Water flows more freely in parallel with fiber tracts than perpendicular to them. “If water is diffusing inside axons, which are the wires of the brain, it can diffuse down axons more easily than through their insulation (the myelin sheath),” explains Helpern. “It goes down the pipe, if you will.”

Because water has the propensity to travel “down the axon” and because DTI can be used to determine the directionality of its diffusion, DTI can be used to track the fiber as it passes from voxel to voxel. The Human Connectome Project is following the trajectories of many such fiber tracts, essentially creating a blueprint of the brain’s connections.

However, in almost 30percent of voxels in an MRI image, two or more fiber tracts cross, causing the typical algorithms used with DTI to fail. As a result, DTI cannot determine the direction of both fibers and can mistakenly interpret the crossing as an abnormality or lesion. Such fiber crossings can be resolved effectively with the far more sensitive DSI method but at the cost of longer imaging times and more complicated post-processing.

DKI, which collects more information than DTI but less than DSI, offers a useful compromise. Like DSI, it can resolve fiber crossings and so accurately map the trajectories of white matter fiber tracts. Like DTI, it can do so in a clinically relevant time frame. The connectomes of disease that will be developed by the Human Connectome Project could offer useful reference maps against which to compare tractography obtained from at-risk patients, leading to earlier and more definitive diagnoses of neurological diseases. However, that promise will only be realized if there is a reliable clinical tool for performing fiber tractography. Both sensitive and clinically translatable, DKI is certainly a strong contender to be that tool.

References

1 Jensen JH, Helpern JA, Ramani A, Lu H, Kaczynski K. Diffusional kurtosis imaging: the quantification of non-gaussian water diffusion by means of magnetic resonance imaging. Magn Reson Med. 2005 Jun;53(6):1432-1440.
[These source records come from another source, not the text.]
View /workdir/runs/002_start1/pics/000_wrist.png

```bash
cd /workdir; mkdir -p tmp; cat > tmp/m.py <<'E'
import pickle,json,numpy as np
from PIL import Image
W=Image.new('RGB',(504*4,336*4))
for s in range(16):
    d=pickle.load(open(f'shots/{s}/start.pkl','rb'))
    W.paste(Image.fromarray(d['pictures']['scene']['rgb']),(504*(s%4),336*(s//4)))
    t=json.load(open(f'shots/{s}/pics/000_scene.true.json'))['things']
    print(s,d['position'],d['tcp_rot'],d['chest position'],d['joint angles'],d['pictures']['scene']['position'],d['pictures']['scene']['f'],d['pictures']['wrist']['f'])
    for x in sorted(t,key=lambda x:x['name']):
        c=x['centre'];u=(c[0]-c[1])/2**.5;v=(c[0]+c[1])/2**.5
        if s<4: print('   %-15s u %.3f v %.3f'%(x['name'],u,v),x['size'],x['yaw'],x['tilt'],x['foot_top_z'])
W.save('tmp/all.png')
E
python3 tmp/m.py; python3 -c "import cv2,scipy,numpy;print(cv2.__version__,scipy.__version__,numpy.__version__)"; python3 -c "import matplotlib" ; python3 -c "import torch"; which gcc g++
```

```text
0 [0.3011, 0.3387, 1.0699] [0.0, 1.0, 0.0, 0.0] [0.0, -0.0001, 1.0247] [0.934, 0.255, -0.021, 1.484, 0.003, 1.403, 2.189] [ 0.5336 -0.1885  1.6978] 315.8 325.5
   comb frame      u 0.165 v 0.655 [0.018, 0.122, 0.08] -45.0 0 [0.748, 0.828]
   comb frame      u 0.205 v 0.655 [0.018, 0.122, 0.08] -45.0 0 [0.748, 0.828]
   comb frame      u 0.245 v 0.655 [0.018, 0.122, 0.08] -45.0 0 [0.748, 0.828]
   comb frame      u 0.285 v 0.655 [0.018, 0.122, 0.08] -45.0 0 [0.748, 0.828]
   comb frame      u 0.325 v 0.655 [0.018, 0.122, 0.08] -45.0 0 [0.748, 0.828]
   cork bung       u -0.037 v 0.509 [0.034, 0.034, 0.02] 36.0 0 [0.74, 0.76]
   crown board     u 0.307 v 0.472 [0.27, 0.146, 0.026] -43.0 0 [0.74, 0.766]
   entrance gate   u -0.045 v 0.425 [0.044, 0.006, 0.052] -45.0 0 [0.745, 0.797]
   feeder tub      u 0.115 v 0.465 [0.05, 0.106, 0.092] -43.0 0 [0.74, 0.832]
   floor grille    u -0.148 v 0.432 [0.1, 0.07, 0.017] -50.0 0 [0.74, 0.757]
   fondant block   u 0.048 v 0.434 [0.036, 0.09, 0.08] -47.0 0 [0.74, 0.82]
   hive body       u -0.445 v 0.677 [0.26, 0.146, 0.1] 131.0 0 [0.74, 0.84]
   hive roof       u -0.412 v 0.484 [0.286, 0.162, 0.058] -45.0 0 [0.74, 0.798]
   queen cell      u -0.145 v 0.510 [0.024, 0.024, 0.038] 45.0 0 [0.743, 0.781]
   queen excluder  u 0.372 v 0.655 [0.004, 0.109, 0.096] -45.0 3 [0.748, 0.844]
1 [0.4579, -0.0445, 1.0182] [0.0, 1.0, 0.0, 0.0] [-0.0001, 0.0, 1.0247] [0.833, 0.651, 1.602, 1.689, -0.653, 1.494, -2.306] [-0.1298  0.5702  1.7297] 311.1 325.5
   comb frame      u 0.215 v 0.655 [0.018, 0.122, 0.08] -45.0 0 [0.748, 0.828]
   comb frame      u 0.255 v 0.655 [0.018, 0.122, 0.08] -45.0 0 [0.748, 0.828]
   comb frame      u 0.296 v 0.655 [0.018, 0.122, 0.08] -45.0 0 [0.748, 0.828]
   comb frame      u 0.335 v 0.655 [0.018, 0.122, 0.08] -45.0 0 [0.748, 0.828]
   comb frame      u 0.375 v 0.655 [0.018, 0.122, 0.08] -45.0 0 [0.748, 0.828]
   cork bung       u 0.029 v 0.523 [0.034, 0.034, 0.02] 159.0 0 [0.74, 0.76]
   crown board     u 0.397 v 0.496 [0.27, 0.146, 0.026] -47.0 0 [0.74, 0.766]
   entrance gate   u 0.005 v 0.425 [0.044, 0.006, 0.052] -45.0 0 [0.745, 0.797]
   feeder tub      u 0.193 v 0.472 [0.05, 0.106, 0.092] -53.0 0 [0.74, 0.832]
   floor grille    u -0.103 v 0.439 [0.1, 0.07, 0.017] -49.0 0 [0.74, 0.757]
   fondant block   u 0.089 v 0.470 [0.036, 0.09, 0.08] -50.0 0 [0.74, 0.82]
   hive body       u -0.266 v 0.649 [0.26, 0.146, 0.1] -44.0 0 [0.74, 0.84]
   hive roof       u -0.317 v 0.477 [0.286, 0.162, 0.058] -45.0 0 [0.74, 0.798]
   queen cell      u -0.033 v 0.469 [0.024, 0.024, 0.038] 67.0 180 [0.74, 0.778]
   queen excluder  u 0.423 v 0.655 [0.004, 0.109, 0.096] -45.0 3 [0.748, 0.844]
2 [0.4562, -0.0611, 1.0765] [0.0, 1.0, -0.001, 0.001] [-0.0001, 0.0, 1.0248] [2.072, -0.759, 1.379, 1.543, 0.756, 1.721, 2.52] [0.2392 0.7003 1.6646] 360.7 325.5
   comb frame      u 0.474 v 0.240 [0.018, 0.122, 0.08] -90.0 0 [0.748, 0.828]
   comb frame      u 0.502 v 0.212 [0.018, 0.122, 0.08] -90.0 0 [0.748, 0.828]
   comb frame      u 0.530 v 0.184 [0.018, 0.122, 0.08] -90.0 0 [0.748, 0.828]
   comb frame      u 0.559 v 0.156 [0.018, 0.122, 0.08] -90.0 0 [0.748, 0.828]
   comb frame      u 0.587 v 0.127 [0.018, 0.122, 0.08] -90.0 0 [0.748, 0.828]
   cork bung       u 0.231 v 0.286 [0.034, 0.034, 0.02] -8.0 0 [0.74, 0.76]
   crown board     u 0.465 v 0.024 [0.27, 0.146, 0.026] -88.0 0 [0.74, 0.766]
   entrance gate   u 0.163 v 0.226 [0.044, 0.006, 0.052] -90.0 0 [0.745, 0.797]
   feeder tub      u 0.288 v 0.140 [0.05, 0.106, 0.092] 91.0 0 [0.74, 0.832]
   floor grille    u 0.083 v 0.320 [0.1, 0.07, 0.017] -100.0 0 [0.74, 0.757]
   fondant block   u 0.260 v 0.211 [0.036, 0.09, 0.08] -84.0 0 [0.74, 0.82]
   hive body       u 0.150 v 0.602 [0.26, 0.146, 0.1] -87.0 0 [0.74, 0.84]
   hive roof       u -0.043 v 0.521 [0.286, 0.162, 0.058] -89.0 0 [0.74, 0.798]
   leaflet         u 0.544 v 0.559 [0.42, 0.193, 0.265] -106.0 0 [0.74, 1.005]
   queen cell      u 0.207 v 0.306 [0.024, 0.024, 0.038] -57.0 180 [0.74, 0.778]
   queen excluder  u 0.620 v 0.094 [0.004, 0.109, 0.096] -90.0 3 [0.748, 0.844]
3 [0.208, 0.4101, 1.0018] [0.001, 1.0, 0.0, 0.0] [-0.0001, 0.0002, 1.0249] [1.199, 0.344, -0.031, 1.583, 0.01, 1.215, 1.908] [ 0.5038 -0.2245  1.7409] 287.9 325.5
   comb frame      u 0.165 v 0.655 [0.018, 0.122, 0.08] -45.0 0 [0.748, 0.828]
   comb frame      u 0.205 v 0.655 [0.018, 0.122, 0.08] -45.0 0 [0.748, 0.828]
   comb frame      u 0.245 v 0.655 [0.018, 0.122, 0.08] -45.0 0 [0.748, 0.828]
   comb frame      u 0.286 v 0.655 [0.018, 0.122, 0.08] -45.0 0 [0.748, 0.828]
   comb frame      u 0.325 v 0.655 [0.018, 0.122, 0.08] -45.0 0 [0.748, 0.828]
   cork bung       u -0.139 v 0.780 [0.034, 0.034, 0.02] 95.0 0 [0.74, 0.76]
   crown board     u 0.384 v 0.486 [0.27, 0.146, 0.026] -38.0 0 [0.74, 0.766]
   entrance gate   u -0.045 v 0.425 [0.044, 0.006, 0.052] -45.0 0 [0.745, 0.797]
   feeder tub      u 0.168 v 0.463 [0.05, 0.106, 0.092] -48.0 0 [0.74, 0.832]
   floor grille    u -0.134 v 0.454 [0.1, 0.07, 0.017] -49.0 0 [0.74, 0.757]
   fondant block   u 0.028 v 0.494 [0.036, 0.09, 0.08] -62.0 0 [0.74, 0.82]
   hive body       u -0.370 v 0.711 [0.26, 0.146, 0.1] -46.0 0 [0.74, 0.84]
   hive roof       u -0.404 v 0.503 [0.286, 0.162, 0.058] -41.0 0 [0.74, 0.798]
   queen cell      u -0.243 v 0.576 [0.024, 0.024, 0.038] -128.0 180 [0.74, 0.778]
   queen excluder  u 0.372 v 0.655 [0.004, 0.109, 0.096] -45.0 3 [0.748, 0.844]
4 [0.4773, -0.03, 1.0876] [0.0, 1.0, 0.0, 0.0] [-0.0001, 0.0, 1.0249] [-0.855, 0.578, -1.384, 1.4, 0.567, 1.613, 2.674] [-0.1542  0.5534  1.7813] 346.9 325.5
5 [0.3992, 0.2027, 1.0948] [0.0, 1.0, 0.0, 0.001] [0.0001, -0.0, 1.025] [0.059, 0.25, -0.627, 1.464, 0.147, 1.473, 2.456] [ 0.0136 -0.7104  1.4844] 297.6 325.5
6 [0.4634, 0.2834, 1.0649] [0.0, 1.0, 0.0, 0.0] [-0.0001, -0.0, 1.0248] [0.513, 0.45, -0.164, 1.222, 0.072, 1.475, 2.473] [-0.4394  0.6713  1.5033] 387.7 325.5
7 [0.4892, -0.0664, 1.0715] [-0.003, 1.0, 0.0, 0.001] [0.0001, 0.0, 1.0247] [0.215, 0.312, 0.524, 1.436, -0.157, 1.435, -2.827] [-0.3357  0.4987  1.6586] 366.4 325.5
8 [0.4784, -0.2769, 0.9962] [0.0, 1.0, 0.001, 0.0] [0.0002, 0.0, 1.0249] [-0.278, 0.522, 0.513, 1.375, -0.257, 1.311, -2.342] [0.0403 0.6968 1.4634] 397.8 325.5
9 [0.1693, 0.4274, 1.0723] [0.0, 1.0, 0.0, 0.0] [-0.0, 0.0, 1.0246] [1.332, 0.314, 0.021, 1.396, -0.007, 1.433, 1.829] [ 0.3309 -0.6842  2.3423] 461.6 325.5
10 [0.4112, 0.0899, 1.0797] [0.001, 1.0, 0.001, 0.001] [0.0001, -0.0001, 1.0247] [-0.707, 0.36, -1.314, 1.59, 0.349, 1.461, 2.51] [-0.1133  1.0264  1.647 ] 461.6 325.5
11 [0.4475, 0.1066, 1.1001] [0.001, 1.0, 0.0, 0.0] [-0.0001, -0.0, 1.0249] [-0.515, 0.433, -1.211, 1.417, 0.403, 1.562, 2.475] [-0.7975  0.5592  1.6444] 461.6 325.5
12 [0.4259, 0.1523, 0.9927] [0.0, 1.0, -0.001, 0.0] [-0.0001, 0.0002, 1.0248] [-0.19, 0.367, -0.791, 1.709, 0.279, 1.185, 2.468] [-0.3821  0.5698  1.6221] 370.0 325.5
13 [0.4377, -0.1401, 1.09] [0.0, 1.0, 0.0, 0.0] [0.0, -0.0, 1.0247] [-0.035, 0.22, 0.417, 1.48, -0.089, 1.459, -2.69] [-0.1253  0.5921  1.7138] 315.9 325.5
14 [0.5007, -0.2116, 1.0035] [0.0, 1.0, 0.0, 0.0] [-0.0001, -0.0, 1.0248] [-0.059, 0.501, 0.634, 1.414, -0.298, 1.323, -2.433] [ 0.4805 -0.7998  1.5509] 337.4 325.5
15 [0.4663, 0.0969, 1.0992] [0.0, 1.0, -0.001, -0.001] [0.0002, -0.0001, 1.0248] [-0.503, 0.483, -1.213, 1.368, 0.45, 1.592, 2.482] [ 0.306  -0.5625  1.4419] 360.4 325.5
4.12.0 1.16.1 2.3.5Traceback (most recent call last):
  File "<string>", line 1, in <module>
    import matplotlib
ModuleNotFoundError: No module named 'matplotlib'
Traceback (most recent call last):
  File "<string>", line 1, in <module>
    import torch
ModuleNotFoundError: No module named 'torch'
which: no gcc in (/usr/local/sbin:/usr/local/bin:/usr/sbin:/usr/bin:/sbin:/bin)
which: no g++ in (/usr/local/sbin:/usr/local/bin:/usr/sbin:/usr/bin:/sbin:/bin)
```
2 Fieremans E, Benitez A, Jensen JH, Falangola MF, Tabesh A, Deardorff RL, Spampinato MV, Babb JS, Novikov DS, Ferris SH, Helpern JA. Novel white matter tract integrity metrics sensitive to Alzheimer disease progression. AJNR 2013;34(11):2105-2112.

3 Benitez A, Fieremans E, Jensen JH, Falangola MF, Tabesh A, Ferris SH, Helpern JA. White matter tract integrity metrics reflect the vulnerability of late-myelinating tracts in Alzheimer’s disease. Neuroimage Clin 2014;4-64-71.

4 Hui ES. Fieremans E, Jensen JH, Tabesh A, Feng W, Bonilha L, Spampinato MV, Adams R, Helpern JA. Stroke assessment with diffusional kurtosis imaging. Stroke2012;43(11):2968-2973.

5 Adisetiyo V, Tabesh A, Di Martino A, Falangola MF, Castellanos FX, Jensen JH, Helpern JA. Attention-deficit/hyperactivity disorder without comorbidity is associated with distinct atypical patterns of cerebral microstructural development. Hum Brain Mapp2014;35(5):2148-2162.

6 Steven AJ, Zhuo J, Melhem ER. Diffusion kurtosis imaging: an emerging technique for evaluating the microstructural environment of the brain. AJR Am J Roentgenol. 2014 Jan;202(1):W26-33.